Монголы равняют солому, женщина уходит в угол. Солдаты сходятся в кучу и что-то слушают. Профессор начинает различать их лица, на них какой-то синий налет. Дава-Дорчжи машет им пальцем, они в ряд садятся на корточки.
-- У нас впереди много времени, гражданин профессор, и для об'яснений и для благочестивых или иных размышлений... Да будут затканы драконами ваши мысли, Виталий Витальевич...
Оратор, говоривший раньше товарища Анисимова, занял времени пятнадцать минут. Не мог же товарищ Анисимов в течение пятнадцати минут, оставшихся ему, раз'яснить: и роль коммунистической партии в международной революции, и роль Красной армии в русской революции, и необычайные принципы ее организации. Если задержать поезд, -- нельзя прерывать речь, нужно в корень разгромить меньшевистский аргумент, сам же комендант станции задержать не догадается. И товарищ Анисимов громил в продолжение сорока пяти минут меньшевиков, правых эс-эров и белогвардейцев.
Поезд тем временем ушел...
В теплушке, у соснового ящика с Буддой молились монголы. Дава-Дорчжи, распластав перед Буддой руки, читал восхваления:
-- Преклоняю колена с выражением чрезвычайных почестей по трем основаниям перед своим высочайшим ламою, ведение которого не имеет границ, и даже пылинки, поднимаемые ногами его, являются украшением для чела многих мудрецов... Молитвенно слагаю свои ладони, разбрасываю хвалебные цветы перед обладающим могуществом десяти сил, Драгоценностью нежных ногтей которого украшены короны ста тэнгриев. Благословенно...

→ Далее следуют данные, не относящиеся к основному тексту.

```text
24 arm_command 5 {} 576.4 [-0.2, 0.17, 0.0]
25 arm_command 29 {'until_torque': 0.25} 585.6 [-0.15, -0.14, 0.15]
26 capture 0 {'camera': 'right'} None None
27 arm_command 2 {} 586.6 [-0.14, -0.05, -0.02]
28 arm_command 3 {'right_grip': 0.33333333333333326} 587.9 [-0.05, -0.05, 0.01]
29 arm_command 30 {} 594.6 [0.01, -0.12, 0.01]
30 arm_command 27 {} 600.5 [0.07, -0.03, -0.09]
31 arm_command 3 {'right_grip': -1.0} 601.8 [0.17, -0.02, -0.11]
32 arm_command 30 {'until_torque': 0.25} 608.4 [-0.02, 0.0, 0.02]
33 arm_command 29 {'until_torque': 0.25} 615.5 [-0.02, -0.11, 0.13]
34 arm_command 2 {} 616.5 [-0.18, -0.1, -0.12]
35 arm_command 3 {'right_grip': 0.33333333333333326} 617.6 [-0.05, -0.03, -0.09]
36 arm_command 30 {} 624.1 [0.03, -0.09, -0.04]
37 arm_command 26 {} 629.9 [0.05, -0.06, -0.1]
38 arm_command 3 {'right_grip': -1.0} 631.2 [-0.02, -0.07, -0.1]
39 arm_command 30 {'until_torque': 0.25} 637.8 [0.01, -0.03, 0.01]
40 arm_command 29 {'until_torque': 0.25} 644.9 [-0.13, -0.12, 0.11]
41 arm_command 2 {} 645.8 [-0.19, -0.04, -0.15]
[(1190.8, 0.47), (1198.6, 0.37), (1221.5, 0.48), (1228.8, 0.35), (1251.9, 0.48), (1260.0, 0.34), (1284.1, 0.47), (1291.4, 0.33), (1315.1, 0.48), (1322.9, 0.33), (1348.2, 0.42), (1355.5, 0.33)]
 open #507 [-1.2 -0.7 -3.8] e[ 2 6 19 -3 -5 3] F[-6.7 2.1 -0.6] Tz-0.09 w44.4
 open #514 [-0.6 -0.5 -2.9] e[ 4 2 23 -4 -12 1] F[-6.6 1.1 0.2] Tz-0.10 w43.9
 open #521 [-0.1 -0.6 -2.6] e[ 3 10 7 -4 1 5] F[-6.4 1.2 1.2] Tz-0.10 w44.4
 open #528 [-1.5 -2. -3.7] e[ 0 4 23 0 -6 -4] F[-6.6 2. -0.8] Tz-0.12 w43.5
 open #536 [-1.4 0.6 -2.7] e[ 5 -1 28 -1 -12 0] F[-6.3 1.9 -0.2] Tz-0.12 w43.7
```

Профессор лежит у печки, накрывшись одеялом. Ломит шею -должно-быть, продуло, когда тащил багаж. "На ближайшей остановке надо выменять шарф", думает он. Но книг нет, на что он будет менять? Солома под его пальцами мягкая и приятная, как масло.
Глава III.
Мундиры итальянцев и французов, павлиньи хвосты, а также разговор о клозете великого князя Сергея Михайловича.
Мысль живет ранее кисти.
Очарование пребывает вне картины.
Подобно звуку, гнездящемуся в струне -
Подобно дымке, делающейся туманом.
(Ху-Ан-Юе -- "Категория картин".)
Снаружи, на дверях, профессор крупно мелом написал: "Вход воспрещается. Служебная народного комиссара просвещения". Все же солдаты заглядывали и спрашивали: "Нельзя ли, товарищ, доехать". Дава-Дорчжи говорил: "Груз сопровождаем, -- проходи".
Весь день в теплушке монголы пьют чай. На станциях кипяток захватывают ведрами, и женщина один за другим подогревает чайники. За чаем они говорят о скоте, о лекарствах и религии. Иногда, зевая, Дава-Дорчжи ложится на спину и медленно, точно вдевая в иголку нитку, переводит профессору разговоры солдат. Часто они что-то продают, торгуются, хулят и хвалят продаваемое и сговариваются пожатием пальцев, при чем один опускает рукав, а другой всовывает туда руку. Пожав тайно пальцы, -сговорившись, -- монголы опять пьют чай.
Вначале профессор записывает разговоры, мысли, встречи, но бумагу он теряет и, прикрыв ноги одеялом, целыми днями сидит перед печью. Ночью на станциях солдаты воруют дрова, доски, какие-то шпалы. Станции забиты поездами. Звенят, напрягаясь, линии рельс. Теплушки забиты солдатами, женщинами, мешочниками. Со звоном, визгом и гулом проносится это все мимо. Иногда теплушку ставят в тупик, и она днями стоит там, пока ее в ночь не прицепят.